ESQUINA CULTURAL
O que nos reserva o futuro

Comecinho de noite, uma conversa de hora marcada, sobre a qual desconhecia o teor, com um grupo de estudantes de ensino médio. Muitas perguntas sobre minha vida profissional, ocorrências, fatos pitorescos, decepções. Mas, desde o inicio, imaginei que eles tinham um motivo a mais, no desempenho da tarefa escolar que realizavam. Não me enganei. Veio a primeira pergunta: – Professor, como será a medicina daqui a 100 anos? – Ri, rimos todos. Respondi que não tinha bola de cristal e o que quer que eu dissesse não poderia ser conferido por eles, vez que, nessa época, já estaremos em outra dimensão maior.
Entretanto, relatei a opinião de um colega que gosta de palpites futuristas. Costuma afirmar que “daqui a 100 anos a medicina não precisará de médicos, os diagnósticos e as receitas serão ditados pelos computadores, os cuidados com os pacientes serão executados por robôs treinados e especializados para esse fim”.

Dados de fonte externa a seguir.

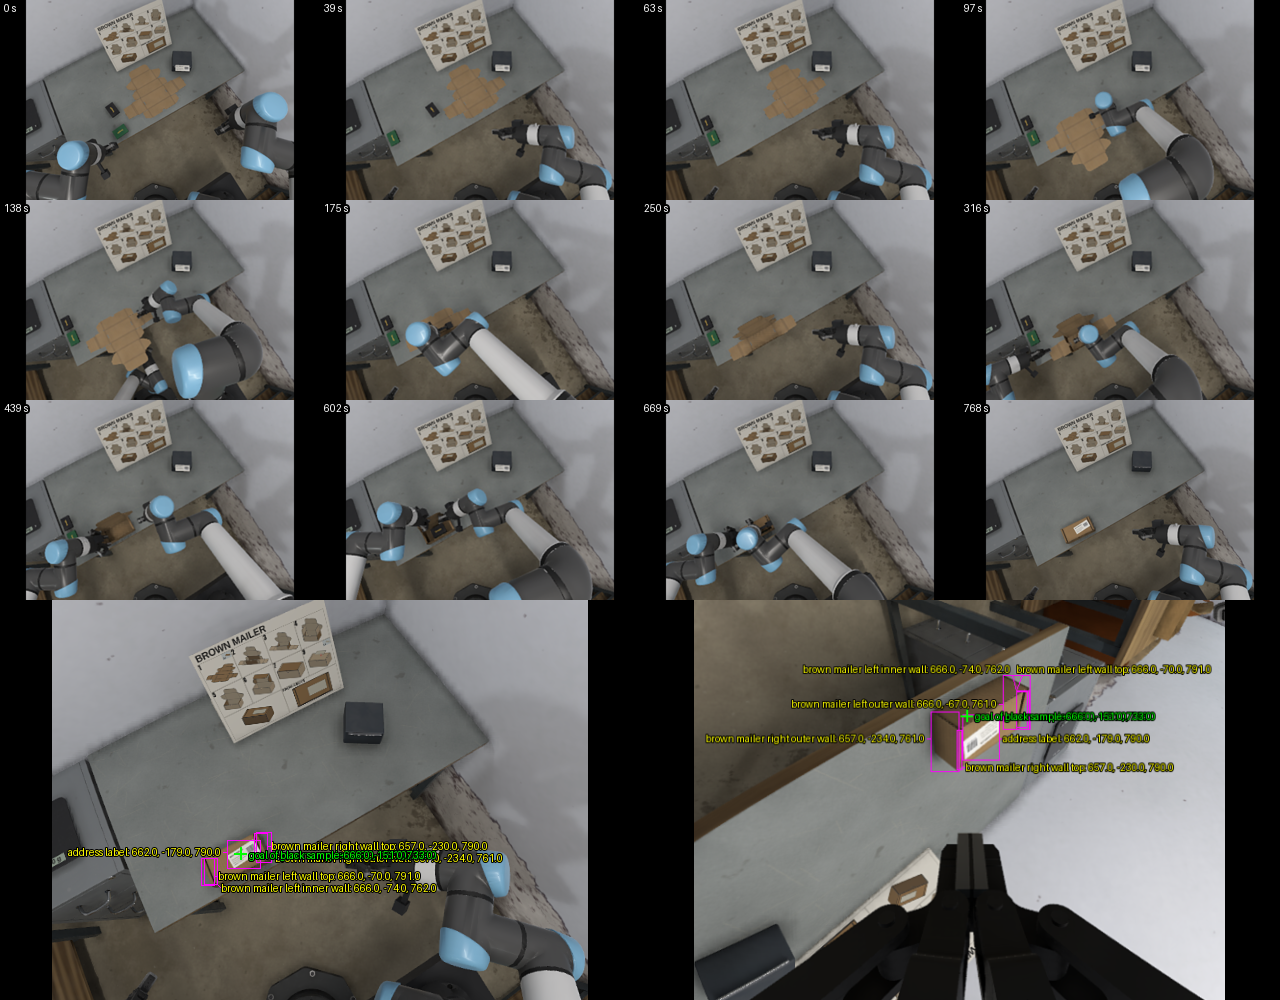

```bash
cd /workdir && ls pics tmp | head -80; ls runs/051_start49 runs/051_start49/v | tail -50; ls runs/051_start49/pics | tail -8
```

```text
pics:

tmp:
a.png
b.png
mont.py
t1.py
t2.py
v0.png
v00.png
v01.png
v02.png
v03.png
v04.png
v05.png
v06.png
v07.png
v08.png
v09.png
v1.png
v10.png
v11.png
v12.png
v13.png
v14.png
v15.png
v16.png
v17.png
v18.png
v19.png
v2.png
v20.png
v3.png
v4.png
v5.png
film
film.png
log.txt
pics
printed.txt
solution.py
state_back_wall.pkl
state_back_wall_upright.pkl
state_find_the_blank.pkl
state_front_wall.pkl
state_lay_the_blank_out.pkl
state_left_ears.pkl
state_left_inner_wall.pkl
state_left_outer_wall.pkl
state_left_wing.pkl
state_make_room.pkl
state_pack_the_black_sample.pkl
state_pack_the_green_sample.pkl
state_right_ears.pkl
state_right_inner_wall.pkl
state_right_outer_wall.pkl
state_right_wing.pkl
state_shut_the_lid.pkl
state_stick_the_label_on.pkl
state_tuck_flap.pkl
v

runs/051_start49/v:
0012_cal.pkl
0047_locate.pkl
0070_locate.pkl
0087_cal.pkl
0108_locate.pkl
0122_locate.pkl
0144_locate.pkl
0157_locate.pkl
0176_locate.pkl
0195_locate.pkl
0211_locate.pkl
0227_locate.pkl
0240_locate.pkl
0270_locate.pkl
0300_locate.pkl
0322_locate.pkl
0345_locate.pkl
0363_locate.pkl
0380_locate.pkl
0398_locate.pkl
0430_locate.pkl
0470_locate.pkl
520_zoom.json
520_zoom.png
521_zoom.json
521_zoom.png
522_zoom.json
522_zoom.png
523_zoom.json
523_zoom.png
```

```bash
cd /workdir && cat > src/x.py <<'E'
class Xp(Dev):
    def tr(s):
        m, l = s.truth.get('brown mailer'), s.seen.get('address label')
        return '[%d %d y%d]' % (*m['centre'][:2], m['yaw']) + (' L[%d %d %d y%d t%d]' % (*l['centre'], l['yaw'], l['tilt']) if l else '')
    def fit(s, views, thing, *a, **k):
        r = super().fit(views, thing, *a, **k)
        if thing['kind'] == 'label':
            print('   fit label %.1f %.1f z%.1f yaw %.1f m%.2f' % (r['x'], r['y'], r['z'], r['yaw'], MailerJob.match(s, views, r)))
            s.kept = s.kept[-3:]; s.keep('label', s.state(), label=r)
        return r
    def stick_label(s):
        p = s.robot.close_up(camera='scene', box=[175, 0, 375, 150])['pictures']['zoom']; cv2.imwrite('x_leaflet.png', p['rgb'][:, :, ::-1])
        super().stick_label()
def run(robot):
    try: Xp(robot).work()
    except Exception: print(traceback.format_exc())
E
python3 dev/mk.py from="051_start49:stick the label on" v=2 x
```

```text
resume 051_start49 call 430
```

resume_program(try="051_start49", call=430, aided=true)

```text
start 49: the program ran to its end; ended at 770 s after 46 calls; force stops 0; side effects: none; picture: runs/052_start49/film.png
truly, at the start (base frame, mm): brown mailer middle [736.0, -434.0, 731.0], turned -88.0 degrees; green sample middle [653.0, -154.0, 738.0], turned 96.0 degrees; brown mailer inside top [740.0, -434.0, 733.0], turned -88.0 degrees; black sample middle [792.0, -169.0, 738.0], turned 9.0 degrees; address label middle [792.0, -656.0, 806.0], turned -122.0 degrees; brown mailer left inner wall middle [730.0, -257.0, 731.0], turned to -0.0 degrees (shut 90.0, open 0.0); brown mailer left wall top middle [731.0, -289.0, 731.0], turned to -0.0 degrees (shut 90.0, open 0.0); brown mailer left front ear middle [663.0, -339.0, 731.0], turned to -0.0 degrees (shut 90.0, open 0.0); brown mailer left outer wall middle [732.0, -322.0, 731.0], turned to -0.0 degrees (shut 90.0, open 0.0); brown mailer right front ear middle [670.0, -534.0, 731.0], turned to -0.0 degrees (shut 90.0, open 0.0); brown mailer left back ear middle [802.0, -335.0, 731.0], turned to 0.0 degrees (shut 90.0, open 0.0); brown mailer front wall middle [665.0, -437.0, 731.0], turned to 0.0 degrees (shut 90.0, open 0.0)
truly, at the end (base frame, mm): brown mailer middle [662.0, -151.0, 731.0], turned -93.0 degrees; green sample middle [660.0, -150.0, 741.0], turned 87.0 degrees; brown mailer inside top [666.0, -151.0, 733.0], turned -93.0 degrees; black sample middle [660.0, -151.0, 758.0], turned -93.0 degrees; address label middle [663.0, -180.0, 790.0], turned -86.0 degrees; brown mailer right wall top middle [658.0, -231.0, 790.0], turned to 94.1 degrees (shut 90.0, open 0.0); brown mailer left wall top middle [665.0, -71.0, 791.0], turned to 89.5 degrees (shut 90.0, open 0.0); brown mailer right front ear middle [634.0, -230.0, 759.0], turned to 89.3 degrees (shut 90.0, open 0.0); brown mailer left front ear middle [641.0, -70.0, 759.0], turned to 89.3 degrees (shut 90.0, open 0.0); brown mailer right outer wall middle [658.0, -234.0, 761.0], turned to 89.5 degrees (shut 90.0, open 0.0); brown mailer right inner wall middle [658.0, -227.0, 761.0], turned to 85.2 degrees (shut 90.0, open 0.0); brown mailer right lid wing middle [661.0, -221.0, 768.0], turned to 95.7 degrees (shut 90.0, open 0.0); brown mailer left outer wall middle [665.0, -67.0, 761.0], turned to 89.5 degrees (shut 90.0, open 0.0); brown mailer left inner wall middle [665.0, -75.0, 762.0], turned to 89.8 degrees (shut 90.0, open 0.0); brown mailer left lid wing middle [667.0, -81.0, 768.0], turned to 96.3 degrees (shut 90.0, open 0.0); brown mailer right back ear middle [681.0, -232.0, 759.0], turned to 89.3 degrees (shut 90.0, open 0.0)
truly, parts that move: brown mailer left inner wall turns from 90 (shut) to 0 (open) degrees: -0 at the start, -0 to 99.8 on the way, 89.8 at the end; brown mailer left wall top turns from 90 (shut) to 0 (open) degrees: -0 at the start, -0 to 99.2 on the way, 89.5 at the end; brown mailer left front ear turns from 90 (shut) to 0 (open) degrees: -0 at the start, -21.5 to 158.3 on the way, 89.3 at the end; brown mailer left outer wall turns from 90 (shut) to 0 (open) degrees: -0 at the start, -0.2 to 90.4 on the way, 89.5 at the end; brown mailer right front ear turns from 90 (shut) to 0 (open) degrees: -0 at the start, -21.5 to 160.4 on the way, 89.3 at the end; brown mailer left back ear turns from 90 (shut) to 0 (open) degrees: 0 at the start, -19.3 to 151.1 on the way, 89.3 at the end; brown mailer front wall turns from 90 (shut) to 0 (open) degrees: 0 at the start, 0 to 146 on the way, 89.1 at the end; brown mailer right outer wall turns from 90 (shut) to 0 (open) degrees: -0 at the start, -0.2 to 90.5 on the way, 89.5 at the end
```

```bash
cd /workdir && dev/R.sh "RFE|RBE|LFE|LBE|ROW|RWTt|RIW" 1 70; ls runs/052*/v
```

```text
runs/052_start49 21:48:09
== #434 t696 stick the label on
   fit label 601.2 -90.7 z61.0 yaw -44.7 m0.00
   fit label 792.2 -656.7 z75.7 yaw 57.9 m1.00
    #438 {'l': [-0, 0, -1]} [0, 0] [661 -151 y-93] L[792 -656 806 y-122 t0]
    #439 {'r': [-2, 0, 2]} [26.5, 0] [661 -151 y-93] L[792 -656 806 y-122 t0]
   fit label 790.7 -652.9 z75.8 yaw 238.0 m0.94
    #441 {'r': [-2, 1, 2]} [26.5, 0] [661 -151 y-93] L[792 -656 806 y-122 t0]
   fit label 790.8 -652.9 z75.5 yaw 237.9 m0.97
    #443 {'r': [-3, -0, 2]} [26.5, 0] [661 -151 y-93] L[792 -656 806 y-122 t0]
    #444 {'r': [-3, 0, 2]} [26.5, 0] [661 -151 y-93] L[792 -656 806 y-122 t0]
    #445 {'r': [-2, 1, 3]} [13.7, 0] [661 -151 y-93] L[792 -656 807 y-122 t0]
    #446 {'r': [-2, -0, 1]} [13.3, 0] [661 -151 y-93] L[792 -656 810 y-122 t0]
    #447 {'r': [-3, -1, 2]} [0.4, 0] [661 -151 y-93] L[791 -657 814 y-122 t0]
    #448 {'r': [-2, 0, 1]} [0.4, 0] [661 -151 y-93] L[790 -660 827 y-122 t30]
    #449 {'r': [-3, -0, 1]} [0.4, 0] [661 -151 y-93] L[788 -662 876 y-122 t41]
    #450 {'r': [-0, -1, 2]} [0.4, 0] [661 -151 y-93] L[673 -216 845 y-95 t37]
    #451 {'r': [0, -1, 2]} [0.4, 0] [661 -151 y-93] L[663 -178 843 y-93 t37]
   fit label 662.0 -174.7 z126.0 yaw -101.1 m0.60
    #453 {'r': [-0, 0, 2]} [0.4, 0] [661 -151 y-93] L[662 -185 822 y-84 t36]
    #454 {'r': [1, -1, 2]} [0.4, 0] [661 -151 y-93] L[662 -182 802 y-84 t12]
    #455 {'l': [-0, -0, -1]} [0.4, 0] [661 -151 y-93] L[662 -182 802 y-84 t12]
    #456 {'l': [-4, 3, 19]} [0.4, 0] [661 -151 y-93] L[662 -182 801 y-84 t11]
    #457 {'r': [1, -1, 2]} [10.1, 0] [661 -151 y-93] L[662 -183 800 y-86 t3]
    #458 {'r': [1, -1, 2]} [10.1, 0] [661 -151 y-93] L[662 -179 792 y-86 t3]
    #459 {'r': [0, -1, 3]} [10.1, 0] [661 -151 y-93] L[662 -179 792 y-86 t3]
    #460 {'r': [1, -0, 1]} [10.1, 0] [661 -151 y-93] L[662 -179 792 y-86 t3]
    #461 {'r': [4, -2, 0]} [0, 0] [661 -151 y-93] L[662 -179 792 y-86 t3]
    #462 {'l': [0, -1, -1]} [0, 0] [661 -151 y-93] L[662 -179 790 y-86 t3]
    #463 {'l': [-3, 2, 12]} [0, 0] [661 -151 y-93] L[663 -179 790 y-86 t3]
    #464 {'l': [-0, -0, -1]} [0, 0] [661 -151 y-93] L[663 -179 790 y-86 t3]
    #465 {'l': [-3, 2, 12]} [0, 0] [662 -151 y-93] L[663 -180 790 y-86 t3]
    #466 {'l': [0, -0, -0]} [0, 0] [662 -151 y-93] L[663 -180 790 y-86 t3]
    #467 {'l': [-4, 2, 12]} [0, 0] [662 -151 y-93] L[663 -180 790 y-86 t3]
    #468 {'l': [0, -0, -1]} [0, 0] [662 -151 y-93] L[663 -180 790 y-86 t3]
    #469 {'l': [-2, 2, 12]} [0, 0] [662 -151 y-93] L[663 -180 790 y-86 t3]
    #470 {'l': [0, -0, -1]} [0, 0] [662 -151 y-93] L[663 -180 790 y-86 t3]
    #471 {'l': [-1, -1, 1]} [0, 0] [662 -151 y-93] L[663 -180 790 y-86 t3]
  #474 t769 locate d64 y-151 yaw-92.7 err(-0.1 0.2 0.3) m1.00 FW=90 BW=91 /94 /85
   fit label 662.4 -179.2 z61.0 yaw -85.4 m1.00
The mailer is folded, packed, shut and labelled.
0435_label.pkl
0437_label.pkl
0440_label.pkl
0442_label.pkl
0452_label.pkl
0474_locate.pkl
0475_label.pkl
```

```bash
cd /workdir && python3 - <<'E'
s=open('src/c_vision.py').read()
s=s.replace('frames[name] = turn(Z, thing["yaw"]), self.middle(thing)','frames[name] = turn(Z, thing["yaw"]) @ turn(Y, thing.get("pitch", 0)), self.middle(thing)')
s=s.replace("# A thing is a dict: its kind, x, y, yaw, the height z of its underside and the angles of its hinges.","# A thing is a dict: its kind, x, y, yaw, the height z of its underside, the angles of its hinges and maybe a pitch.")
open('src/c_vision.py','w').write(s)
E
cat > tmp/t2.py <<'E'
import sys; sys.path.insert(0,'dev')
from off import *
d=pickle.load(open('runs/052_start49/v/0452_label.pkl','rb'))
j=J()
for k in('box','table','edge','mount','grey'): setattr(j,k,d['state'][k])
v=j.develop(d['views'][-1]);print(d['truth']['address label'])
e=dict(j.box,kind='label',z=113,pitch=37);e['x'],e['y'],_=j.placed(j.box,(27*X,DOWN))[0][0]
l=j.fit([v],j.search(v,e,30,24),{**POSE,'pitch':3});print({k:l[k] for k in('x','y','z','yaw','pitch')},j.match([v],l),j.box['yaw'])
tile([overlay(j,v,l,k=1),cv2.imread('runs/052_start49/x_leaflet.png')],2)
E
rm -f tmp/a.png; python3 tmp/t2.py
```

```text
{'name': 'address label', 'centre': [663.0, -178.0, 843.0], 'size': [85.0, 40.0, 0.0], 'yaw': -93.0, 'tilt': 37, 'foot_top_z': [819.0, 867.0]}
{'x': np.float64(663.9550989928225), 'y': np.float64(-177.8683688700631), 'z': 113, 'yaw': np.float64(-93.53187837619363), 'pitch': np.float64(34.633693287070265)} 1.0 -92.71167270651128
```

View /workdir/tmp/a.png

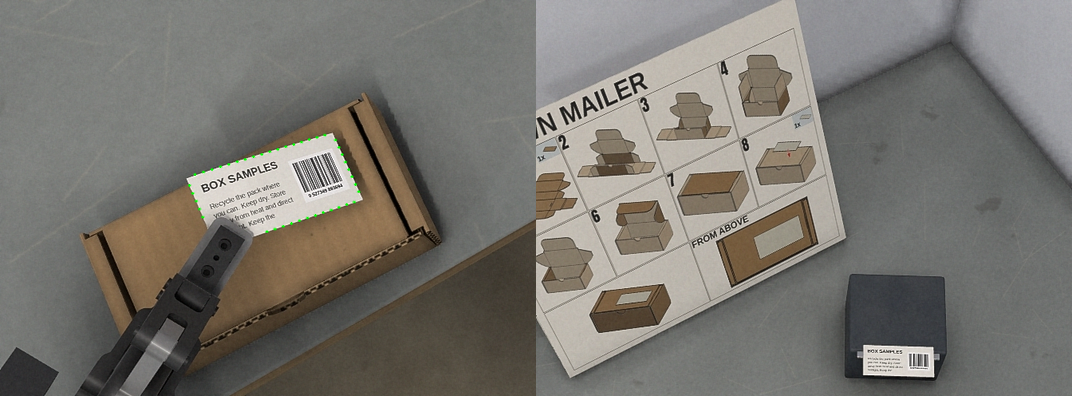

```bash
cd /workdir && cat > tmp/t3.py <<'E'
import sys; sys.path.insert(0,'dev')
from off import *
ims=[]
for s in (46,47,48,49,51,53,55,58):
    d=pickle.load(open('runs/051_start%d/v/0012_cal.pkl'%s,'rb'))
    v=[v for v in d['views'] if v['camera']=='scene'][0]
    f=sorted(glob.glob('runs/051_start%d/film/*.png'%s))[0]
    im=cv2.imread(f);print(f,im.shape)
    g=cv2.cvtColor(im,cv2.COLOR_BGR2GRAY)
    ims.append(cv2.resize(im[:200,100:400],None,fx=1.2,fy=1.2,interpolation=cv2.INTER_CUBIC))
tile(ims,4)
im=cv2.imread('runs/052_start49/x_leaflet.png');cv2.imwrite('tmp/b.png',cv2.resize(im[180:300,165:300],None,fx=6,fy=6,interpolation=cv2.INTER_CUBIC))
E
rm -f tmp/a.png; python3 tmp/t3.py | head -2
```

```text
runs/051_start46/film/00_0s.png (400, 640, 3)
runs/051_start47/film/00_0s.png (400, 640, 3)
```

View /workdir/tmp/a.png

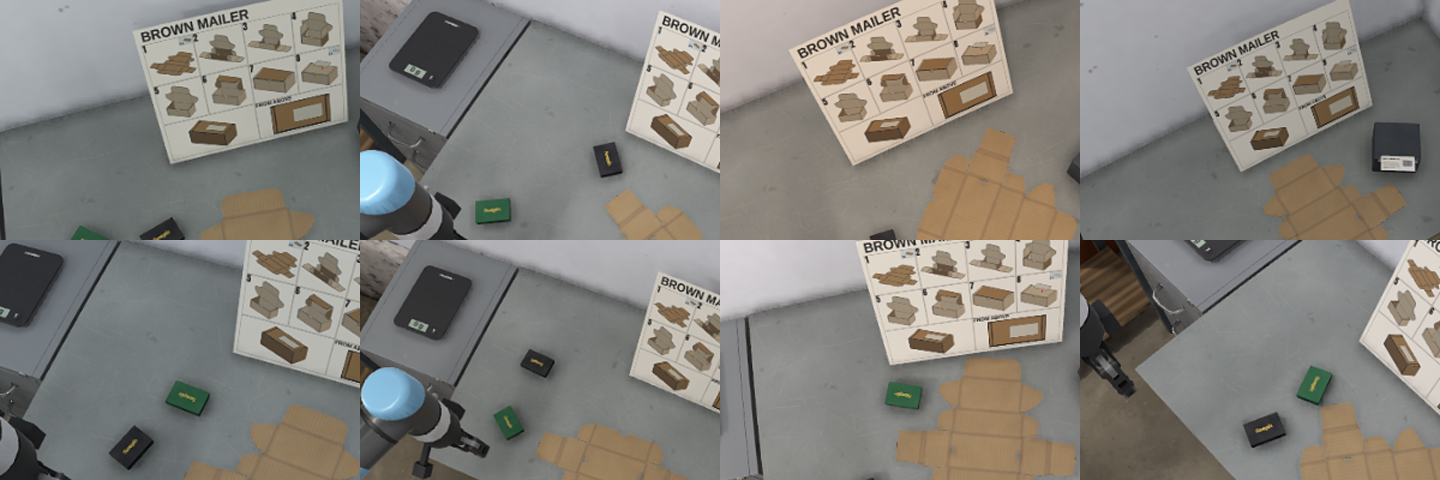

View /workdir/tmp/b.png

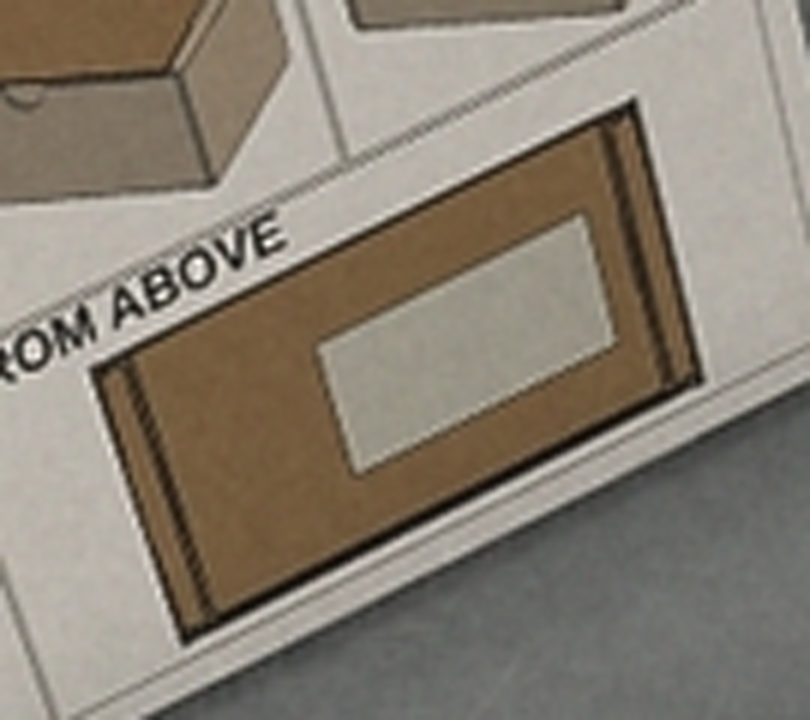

Já tinham outra pergunta na pauta: – O que nos reservará o futuro daqui a 50 anos, nos moldes da evolução atual da biologia e da medicina?
Nessa época, tudo indica que as discussões do presente tais como: células-tronco, eutanásia, clonagem, radicais livres, colesterol, vacinas contra Aids e HPV, etc., poderão estar superadas. Ninguém duvide, haverá uma corrida contra o tempo, descobertas e mais descobertas, avanços e mais avanços ocorrerão. O que não sabemos é se as pessoas estarão mais felizes, menos estressadas e se as desigualdades sociais terão diminuído.

Como vários dos alunos presentes desejam fazer vestibular de medicina, mostrei-lhes um livro cuja leitura concluí recentemente: “A assustadora história de pacientes famosos e difíceis”, de autoria do médico Richard Gordon. Tenta provar que, com freqüência, nossa história tem sido conduzida por líderes políticos portadores de doenças físicas e mentais. Ficamos à mercê de humores amargos e recalques angustiados.
Napoleão, por exemplo, era portador de câncer no estômago e psicose maníaco-depresiva. Hitler era neurótico, hipertenso, tinha os tímpanos rompidos e sensível diminuição da visão. Seguem-se, Stalin, e mais 25 importantes personagens, que também apresentaram problemas na saúde.
Pobre mundo em que dirigentes foram mais doentes, bem mais doentes, que as populações por eles dirigidas.

O que dirá o futuro sobre George Bush, com sua megalomania e psicose-guerreira? Num ponto, todos nós concordamos: como Bush deseja ser “presidente do mundo”, nós (eu e os estudantes presentes) não votaremos nele, em nenhuma hipótese.

José Medeiros*
(*) é médico e ex-Secretário de Saúde e de Educação.